Domino's Pizza

Why Domino’s Keeps Building Out New Stores in the Same Markets

The leading chain's fortressing strategy makes it easier to get more pizzas to more customers in a faster, cheaper way.

  • Domino’s fortressing strategy shrinks delivery radiuses, putting stores as close as possible to as many customers as possible.
  • The chain’s domestic same-store sales soared by 17.5 percent in the third quarter of 2020, and the company saw a net growth of 44 restaurants in the U.S.
  • Using its own in-house delivery drivers, instead of third-party delivery companies, gives Domino’s more flexibility and control over fees and the customer experience, said CFO Stu Levy.

Related: Domino’s aims for 8,000 stores in the U.S.

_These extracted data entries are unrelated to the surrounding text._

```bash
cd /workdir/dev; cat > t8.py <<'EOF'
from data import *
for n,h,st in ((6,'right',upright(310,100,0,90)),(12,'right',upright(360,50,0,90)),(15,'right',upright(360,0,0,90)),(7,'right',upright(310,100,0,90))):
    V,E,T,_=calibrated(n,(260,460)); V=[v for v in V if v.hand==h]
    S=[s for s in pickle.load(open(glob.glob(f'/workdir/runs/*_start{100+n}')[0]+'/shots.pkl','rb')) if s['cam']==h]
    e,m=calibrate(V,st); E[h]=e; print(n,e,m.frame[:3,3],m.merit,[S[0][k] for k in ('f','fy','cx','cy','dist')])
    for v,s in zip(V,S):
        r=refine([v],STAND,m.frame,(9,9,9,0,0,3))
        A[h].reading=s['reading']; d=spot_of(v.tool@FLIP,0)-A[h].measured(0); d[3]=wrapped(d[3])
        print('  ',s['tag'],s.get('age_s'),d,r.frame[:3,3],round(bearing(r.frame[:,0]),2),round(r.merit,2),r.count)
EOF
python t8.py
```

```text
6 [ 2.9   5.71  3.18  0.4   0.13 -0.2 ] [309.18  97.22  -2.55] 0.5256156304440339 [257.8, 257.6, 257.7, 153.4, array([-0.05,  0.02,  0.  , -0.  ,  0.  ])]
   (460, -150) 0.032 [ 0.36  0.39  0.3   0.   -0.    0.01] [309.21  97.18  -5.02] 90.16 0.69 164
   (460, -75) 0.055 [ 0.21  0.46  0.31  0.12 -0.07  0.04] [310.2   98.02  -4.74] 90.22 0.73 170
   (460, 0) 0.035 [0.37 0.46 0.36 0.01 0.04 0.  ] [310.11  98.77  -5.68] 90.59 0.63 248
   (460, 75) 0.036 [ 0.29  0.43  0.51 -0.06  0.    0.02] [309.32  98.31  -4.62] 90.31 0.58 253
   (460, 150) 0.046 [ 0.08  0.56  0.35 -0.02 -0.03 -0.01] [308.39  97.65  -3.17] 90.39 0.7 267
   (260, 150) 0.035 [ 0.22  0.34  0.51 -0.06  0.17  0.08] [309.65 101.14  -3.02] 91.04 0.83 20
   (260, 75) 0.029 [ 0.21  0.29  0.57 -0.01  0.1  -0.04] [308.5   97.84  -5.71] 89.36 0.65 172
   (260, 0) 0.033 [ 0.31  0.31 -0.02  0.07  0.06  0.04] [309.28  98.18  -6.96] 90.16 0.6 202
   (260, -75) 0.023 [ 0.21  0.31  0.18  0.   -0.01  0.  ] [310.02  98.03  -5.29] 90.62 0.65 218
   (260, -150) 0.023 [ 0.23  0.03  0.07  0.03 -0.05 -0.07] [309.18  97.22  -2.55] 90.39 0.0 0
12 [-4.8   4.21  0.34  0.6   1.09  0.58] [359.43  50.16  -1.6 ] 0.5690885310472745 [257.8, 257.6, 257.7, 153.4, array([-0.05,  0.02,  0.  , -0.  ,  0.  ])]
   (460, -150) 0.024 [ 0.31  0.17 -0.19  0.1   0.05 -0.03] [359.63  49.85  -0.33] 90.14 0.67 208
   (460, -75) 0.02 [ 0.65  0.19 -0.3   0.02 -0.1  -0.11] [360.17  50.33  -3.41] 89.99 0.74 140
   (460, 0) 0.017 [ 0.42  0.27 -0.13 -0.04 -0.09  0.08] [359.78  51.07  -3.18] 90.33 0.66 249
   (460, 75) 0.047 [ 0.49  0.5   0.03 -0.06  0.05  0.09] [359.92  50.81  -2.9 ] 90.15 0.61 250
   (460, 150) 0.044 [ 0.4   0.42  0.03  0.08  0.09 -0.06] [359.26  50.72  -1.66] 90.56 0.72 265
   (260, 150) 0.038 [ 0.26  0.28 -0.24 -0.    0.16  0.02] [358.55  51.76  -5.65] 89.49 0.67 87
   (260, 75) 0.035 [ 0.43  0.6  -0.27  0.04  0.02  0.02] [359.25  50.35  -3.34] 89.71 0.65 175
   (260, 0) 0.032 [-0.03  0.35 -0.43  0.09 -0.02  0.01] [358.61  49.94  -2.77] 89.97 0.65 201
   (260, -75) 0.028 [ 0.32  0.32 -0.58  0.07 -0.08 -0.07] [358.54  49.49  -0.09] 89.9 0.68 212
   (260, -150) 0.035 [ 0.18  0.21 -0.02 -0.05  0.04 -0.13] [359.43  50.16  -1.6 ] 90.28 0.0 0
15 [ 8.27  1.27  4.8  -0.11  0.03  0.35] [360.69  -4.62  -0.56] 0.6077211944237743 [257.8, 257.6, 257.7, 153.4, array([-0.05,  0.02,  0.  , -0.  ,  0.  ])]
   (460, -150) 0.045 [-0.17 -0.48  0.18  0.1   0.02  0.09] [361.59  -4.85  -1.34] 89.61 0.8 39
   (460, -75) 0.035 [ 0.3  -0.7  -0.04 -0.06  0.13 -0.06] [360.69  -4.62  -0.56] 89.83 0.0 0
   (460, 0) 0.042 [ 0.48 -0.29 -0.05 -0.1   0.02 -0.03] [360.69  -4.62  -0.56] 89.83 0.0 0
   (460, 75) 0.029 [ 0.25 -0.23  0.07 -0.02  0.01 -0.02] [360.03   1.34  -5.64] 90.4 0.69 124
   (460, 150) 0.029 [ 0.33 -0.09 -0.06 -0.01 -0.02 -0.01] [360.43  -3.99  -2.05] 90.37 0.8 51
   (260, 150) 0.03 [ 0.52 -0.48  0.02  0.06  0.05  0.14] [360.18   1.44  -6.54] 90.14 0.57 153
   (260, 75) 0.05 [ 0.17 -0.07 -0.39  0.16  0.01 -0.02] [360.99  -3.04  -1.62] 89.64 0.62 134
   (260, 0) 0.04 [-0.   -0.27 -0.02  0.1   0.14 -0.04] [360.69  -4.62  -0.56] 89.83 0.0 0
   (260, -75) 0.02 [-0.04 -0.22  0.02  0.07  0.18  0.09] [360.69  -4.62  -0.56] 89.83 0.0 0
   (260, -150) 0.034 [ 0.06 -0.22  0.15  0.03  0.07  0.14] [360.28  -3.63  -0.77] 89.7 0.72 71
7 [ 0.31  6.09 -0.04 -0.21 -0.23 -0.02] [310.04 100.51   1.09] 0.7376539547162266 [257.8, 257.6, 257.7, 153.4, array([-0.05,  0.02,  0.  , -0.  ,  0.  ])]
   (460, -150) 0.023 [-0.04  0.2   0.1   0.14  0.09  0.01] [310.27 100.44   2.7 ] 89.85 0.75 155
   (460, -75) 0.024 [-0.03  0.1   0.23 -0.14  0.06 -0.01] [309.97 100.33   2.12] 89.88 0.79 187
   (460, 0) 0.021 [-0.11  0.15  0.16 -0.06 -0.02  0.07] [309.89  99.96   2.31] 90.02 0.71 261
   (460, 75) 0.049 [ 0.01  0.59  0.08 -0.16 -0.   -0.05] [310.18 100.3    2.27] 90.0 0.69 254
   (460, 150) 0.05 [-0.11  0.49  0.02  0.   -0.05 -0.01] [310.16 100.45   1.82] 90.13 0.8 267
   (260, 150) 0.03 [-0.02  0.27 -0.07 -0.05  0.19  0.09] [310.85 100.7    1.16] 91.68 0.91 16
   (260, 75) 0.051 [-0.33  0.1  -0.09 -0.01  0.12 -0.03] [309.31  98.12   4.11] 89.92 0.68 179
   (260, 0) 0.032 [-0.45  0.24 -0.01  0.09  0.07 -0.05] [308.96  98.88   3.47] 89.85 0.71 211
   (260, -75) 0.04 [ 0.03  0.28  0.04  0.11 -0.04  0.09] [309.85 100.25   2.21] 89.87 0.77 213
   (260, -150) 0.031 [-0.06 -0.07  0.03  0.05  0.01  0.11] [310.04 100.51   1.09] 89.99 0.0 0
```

Domino’s is committed to its strategy of building out more and more stores, even in areas that already have existing locations. Why? Because it’s working, and the chain has kept thriving, even in one of the most challenging years in the history of the restaurant industry, as Stu Levy, the chain’s executive vice president and CFO, said in a presentation at the ICR Conference this week.

Domino’s fortressing strategy shrinks delivery radiuses and makes it easier to get pizzas to customers quickly and less expensively, meeting the ever-growing demand for speed and convenience in food delivery and carryout, Nation’s Restaurant News quoted Levy as saying at the ICR event. “How do you provide great service? By getting as close as you can to the customer. We do that at a lower cost, which enables delivery drivers to make more deliveries and make more tips. Then, they’re happier, the customer is happier, and it drives all of that growth.”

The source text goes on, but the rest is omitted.